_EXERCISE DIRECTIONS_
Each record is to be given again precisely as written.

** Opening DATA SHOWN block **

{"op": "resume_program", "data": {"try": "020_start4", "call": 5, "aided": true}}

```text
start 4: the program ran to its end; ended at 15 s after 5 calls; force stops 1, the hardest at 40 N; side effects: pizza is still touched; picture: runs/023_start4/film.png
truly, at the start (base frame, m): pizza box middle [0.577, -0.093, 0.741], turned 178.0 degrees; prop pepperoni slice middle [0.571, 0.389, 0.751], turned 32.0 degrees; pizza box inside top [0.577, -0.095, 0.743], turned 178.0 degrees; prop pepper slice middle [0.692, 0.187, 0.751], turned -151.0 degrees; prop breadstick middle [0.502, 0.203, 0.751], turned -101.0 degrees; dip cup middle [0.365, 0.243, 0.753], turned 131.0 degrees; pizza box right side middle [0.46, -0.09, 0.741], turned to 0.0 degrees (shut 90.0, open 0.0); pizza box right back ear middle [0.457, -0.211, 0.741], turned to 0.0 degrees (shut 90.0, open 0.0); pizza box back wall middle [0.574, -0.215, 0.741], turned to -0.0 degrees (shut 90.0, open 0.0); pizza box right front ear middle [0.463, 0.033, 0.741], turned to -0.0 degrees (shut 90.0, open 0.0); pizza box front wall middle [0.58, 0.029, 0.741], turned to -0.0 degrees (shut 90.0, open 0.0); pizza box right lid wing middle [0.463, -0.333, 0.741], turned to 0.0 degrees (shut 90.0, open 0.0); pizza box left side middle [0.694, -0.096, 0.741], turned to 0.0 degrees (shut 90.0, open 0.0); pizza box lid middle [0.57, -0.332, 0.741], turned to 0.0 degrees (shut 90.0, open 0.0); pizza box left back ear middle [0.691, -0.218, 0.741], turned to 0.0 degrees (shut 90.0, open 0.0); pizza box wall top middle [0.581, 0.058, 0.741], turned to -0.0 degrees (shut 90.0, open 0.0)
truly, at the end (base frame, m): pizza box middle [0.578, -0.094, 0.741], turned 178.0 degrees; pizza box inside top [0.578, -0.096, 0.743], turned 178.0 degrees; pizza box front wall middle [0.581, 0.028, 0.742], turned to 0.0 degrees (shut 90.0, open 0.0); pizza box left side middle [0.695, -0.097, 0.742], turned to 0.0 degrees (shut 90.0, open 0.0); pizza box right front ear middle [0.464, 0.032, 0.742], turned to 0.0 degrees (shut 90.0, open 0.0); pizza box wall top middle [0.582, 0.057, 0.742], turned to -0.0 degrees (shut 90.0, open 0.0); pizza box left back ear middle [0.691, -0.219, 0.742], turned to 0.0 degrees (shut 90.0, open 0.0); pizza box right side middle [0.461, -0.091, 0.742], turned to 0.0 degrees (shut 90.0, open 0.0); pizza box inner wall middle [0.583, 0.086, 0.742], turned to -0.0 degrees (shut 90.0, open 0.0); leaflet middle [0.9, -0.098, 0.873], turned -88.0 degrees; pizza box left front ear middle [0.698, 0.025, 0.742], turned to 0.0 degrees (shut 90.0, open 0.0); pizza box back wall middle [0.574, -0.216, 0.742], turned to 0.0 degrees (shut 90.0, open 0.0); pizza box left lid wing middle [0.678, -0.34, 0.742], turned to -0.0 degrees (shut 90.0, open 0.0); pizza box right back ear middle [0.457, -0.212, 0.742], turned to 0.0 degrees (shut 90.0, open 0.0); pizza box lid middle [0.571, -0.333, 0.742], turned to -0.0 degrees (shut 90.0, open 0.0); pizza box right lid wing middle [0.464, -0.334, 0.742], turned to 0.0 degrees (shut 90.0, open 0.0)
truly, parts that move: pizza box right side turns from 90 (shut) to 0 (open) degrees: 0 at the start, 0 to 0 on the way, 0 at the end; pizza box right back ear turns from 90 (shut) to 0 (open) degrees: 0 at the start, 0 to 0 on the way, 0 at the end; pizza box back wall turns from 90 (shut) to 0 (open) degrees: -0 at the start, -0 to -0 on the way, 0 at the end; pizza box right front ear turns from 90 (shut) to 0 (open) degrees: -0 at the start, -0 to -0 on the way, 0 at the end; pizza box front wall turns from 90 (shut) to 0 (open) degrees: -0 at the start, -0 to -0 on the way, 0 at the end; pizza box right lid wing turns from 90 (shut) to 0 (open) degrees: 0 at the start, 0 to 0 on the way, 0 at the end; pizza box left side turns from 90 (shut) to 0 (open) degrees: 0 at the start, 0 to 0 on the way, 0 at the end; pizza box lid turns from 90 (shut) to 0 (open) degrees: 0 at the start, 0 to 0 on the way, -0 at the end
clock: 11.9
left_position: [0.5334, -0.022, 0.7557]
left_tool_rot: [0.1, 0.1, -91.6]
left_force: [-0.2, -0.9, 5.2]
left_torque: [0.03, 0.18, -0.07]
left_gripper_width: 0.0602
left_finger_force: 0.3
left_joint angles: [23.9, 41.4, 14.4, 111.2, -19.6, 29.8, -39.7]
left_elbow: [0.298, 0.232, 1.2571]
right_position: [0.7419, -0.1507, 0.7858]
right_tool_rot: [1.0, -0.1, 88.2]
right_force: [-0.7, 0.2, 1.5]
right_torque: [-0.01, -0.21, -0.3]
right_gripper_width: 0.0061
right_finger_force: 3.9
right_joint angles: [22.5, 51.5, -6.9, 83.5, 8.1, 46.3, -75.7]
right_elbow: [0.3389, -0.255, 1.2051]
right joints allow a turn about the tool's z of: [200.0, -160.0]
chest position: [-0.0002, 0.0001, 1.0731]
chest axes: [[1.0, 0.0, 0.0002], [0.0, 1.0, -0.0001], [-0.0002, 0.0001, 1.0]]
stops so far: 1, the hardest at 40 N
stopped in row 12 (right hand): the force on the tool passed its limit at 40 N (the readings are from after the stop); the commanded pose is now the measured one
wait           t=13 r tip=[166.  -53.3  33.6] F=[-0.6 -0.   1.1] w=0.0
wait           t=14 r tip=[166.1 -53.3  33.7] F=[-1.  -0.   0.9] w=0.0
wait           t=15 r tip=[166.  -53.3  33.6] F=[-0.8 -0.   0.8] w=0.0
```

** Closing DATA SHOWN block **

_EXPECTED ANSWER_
{"op": "resume_program", "data": {"try": "020_start4", "call": 5, "aided": true}}

```text
start 4: the program ran to its end; ended at 15 s after 5 calls; force stops 1, the hardest at 40 N; side effects: pizza is still touched; picture: runs/023_start4/film.png
truly, at the start (base frame, m): pizza box middle [0.577, -0.093, 0.741], turned 178.0 degrees; prop pepperoni slice middle [0.571, 0.389, 0.751], turned 32.0 degrees; pizza box inside top [0.577, -0.095, 0.743], turned 178.0 degrees; prop pepper slice middle [0.692, 0.187, 0.751], turned -151.0 degrees; prop breadstick middle [0.502, 0.203, 0.751], turned -101.0 degrees; dip cup middle [0.365, 0.243, 0.753], turned 131.0 degrees; pizza box right side middle [0.46, -0.09, 0.741], turned to 0.0 degrees (shut 90.0, open 0.0); pizza box right back ear middle [0.457, -0.211, 0.741], turned to 0.0 degrees (shut 90.0, open 0.0); pizza box back wall middle [0.574, -0.215, 0.741], turned to -0.0 degrees (shut 90.0, open 0.0); pizza box right front ear middle [0.463, 0.033, 0.741], turned to -0.0 degrees (shut 90.0, open 0.0); pizza box front wall middle [0.58, 0.029, 0.741], turned to -0.0 degrees (shut 90.0, open 0.0); pizza box right lid wing middle [0.463, -0.333, 0.741], turned to 0.0 degrees (shut 90.0, open 0.0); pizza box left side middle [0.694, -0.096, 0.741], turned to 0.0 degrees (shut 90.0, open 0.0); pizza box lid middle [0.57, -0.332, 0.741], turned to 0.0 degrees (shut 90.0, open 0.0); pizza box left back ear middle [0.691, -0.218, 0.741], turned to 0.0 degrees (shut 90.0, open 0.0); pizza box wall top middle [0.581, 0.058, 0.741], turned to -0.0 degrees (shut 90.0, open 0.0)
truly, at the end (base frame, m): pizza box middle [0.578, -0.094, 0.741], turned 178.0 degrees; pizza box inside top [0.578, -0.096, 0.743], turned 178.0 degrees; pizza box front wall middle [0.581, 0.028, 0.742], turned to 0.0 degrees (shut 90.0, open 0.0); pizza box left side middle [0.695, -0.097, 0.742], turned to 0.0 degrees (shut 90.0, open 0.0); pizza box right front ear middle [0.464, 0.032, 0.742], turned to 0.0 degrees (shut 90.0, open 0.0); pizza box wall top middle [0.582, 0.057, 0.742], turned to -0.0 degrees (shut 90.0, open 0.0); pizza box left back ear middle [0.691, -0.219, 0.742], turned to 0.0 degrees (shut 90.0, open 0.0); pizza box right side middle [0.461, -0.091, 0.742], turned to 0.0 degrees (shut 90.0, open 0.0); pizza box inner wall middle [0.583, 0.086, 0.742], turned to -0.0 degrees (shut 90.0, open 0.0); leaflet middle [0.9, -0.098, 0.873], turned -88.0 degrees; pizza box left front ear middle [0.698, 0.025, 0.742], turned to 0.0 degrees (shut 90.0, open 0.0); pizza box back wall middle [0.574, -0.216, 0.742], turned to 0.0 degrees (shut 90.0, open 0.0); pizza box left lid wing middle [0.678, -0.34, 0.742], turned to -0.0 degrees (shut 90.0, open 0.0); pizza box right back ear middle [0.457, -0.212, 0.742], turned to 0.0 degrees (shut 90.0, open 0.0); pizza box lid middle [0.571, -0.333, 0.742], turned to -0.0 degrees (shut 90.0, open 0.0); pizza box right lid wing middle [0.464, -0.334, 0.742], turned to 0.0 degrees (shut 90.0, open 0.0)
truly, parts that move: pizza box right side turns from 90 (shut) to 0 (open) degrees: 0 at the start, 0 to 0 on the way, 0 at the end; pizza box right back ear turns from 90 (shut) to 0 (open) degrees: 0 at the start, 0 to 0 on the way, 0 at the end; pizza box back wall turns from 90 (shut) to 0 (open) degrees: -0 at the start, -0 to -0 on the way, 0 at the end; pizza box right front ear turns from 90 (shut) to 0 (open) degrees: -0 at the start, -0 to -0 on the way, 0 at the end; pizza box front wall turns from 90 (shut) to 0 (open) degrees: -0 at the start, -0 to -0 on the way, 0 at the end; pizza box right lid wing turns from 90 (shut) to 0 (open) degrees: 0 at the start, 0 to 0 on the way, 0 at the end; pizza box left side turns from 90 (shut) to 0 (open) degrees: 0 at the start, 0 to 0 on the way, 0 at the end; pizza box lid turns from 90 (shut) to 0 (open) degrees: 0 at the start, 0 to 0 on the way, -0 at the end
clock: 11.9
left_position: [0.5334, -0.022, 0.7557]
left_tool_rot: [0.1, 0.1, -91.6]
left_force: [-0.2, -0.9, 5.2]
left_torque: [0.03, 0.18, -0.07]
left_gripper_width: 0.0602
left_finger_force: 0.3
left_joint angles: [23.9, 41.4, 14.4, 111.2, -19.6, 29.8, -39.7]
left_elbow: [0.298, 0.232, 1.2571]
right_position: [0.7419, -0.1507, 0.7858]
right_tool_rot: [1.0, -0.1, 88.2]
right_force: [-0.7, 0.2, 1.5]
right_torque: [-0.01, -0.21, -0.3]
right_gripper_width: 0.0061
right_finger_force: 3.9
right_joint angles: [22.5, 51.5, -6.9, 83.5, 8.1, 46.3, -75.7]
right_elbow: [0.3389, -0.255, 1.2051]
right joints allow a turn about the tool's z of: [200.0, -160.0]
chest position: [-0.0002, 0.0001, 1.0731]
chest axes: [[1.0, 0.0, 0.0002], [0.0, 1.0, -0.0001], [-0.0002, 0.0001, 1.0]]
stops so far: 1, the hardest at 40 N
stopped in row 12 (right hand): the force on the tool passed its limit at 40 N (the readings are from after the stop); the commanded pose is now the measured one
wait           t=13 r tip=[166.  -53.3  33.6] F=[-0.6 -0.   1.1] w=0.0
wait           t=14 r tip=[166.1 -53.3  33.7] F=[-1.  -0.   0.9] w=0.0
wait           t=15 r tip=[166.  -53.3  33.6] F=[-0.8 -0.   0.8] w=0.0
```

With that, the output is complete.